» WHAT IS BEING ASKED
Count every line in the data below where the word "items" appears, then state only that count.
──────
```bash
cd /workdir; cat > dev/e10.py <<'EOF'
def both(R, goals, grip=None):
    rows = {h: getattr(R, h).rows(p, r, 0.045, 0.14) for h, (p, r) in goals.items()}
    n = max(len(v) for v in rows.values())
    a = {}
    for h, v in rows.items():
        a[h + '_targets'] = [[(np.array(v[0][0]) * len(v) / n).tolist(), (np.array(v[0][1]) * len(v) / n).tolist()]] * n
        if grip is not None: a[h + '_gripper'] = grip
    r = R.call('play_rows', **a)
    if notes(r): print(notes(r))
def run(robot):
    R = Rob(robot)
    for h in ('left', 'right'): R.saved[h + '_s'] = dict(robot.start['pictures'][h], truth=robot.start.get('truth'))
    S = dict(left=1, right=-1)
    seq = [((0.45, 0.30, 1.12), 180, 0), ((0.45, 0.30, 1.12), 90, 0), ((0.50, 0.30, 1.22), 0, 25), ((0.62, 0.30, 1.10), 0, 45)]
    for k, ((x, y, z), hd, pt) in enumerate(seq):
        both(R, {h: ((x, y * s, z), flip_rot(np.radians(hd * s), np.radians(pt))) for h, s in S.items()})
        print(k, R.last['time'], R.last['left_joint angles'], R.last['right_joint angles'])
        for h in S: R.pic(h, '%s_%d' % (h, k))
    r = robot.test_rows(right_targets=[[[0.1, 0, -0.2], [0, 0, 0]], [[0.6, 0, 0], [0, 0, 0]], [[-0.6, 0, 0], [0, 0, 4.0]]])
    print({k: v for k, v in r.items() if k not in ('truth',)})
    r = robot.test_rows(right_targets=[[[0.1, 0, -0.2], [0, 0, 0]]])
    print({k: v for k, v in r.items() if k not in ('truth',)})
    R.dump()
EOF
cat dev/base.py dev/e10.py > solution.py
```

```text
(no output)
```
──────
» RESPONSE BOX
5